Ne var ki, hâlâ ihale aşamasına gelinmedi. Üstelik projenin finansmanı için gözler Fransız Kalkınma Ajansı’na çevrilmiş durumda. Peki biz daha kaç yıl bekleyeceğiz?
Bu Şehir Deneme Tahtası Değil
Diyarbakır halkı seçimden seçime hatırlanacak bir topluluk değil. Afişlerde tramvay resmi görmekten sıkıldık. Artık kazma sesi duymak, ray görmek istiyoruz. Halkın her gün yaşadığı ulaşım çilesi, yöneticilerin “dosyada bekleyen” projeleriyle çözülmez.
Sadece Seçim Malzemesi Olmasın
Bugüne kadar raylı sistem hep bir propaganda malzemesi oldu. İktidarlar değişti, vaatler değişti ama sonu hep aynı kaldı: İcraat yok. Oysa ki Diyarbakır gibi hızla büyüyen bir şehirde, modern toplu taşıma sadece bir lüks değil, bir ihtiyaç. Şehrin çeperlerine yapılan devasa konut projeleri, yeni hastaneler ve üniversite yerleşkeleriyle ulaşım sisteminin yükü daha da arttı.

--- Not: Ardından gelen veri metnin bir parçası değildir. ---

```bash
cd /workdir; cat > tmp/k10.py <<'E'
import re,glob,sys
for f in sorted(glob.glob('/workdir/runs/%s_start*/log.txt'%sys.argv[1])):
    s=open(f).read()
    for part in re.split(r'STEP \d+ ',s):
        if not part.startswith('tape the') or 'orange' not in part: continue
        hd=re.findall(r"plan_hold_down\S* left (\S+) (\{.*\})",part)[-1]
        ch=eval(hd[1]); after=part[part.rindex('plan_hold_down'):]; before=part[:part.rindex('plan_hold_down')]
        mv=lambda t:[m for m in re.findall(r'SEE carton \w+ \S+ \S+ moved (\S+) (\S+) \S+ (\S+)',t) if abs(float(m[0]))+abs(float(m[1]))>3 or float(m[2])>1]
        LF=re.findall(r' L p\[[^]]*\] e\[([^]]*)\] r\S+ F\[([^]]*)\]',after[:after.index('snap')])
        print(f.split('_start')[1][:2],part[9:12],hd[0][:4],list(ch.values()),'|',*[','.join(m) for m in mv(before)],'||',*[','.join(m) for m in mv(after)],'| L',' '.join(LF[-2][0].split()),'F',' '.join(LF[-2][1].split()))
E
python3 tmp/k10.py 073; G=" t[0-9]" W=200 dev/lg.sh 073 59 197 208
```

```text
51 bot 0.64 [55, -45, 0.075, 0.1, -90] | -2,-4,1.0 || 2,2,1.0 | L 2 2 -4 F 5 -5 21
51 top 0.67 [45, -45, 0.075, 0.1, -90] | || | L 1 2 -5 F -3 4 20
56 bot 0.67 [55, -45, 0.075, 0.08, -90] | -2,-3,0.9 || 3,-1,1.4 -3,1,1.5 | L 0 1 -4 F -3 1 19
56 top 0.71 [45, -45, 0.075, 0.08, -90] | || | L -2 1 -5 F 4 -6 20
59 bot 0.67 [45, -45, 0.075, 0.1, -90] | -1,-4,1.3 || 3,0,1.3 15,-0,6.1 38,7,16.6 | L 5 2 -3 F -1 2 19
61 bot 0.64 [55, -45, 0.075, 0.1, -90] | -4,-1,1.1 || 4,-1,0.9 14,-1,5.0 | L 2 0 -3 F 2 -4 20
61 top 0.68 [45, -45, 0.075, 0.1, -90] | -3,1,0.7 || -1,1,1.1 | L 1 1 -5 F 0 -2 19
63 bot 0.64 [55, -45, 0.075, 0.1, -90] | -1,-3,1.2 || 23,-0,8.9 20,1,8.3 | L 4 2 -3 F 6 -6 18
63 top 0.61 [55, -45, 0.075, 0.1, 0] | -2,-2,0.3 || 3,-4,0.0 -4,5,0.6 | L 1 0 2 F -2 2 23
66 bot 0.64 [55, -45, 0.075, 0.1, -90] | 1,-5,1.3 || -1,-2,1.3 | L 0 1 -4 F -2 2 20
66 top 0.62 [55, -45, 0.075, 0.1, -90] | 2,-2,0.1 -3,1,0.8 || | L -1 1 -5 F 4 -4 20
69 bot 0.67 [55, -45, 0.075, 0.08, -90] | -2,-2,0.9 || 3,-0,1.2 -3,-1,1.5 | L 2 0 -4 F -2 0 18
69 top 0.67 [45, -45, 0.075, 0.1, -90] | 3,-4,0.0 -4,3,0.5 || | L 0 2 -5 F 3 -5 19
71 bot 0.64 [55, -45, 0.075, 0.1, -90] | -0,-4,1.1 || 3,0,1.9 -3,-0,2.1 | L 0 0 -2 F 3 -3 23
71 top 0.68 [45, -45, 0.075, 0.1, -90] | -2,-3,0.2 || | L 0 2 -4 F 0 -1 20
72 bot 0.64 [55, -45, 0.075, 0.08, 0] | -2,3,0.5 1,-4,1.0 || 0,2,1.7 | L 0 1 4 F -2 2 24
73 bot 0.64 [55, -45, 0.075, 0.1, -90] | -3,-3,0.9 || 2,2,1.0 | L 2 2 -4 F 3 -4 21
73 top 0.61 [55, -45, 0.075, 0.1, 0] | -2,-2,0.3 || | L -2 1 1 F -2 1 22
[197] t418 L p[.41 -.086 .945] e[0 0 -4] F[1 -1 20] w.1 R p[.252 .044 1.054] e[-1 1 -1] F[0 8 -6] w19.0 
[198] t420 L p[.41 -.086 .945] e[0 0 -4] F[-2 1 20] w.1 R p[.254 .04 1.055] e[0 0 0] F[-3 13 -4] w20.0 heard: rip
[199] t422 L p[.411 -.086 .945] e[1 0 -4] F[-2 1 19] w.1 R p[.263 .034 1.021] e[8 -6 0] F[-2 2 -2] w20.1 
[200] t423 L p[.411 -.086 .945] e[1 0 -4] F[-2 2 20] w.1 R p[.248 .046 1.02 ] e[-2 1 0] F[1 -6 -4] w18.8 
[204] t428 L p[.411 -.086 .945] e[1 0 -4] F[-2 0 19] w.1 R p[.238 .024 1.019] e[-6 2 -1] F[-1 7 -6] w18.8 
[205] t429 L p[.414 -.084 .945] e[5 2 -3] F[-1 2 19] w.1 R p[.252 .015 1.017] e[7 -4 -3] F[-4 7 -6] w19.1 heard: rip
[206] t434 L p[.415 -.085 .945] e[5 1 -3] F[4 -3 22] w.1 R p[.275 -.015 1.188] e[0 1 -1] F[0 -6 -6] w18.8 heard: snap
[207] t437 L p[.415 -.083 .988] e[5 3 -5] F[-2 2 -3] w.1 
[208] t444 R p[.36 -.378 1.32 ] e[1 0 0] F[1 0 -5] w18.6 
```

Raylı sistem projesi resmî olarak tüm izinlerini tamamlamış ve finansman sürecine oldukça yaklaşmış durumda. Ancak “inşaat başladı” denilebilecek fiziki adımlar henüz atılmadı
Diyarbakır halkı, raylı sistemin temelini görmek için bir 13 yıl daha mı bekleyecek ?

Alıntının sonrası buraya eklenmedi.